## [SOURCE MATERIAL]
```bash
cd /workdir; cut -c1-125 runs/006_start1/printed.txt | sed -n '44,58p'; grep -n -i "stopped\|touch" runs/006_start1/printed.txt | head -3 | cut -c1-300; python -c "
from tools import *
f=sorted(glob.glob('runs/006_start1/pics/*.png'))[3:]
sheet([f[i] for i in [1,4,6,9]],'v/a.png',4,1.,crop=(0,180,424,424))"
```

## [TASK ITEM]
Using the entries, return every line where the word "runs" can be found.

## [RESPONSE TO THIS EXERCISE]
cd /workdir; cut -c1-125 runs/006_start1/printed.txt | sed -n '44,58p'; grep -n -i "stopped\|touch" runs/006_start1/printed.txt | head -3 | cut -c1-300; python -c "
f=sorted(glob.glob('runs/006_start1/pics/*.png'))[3:]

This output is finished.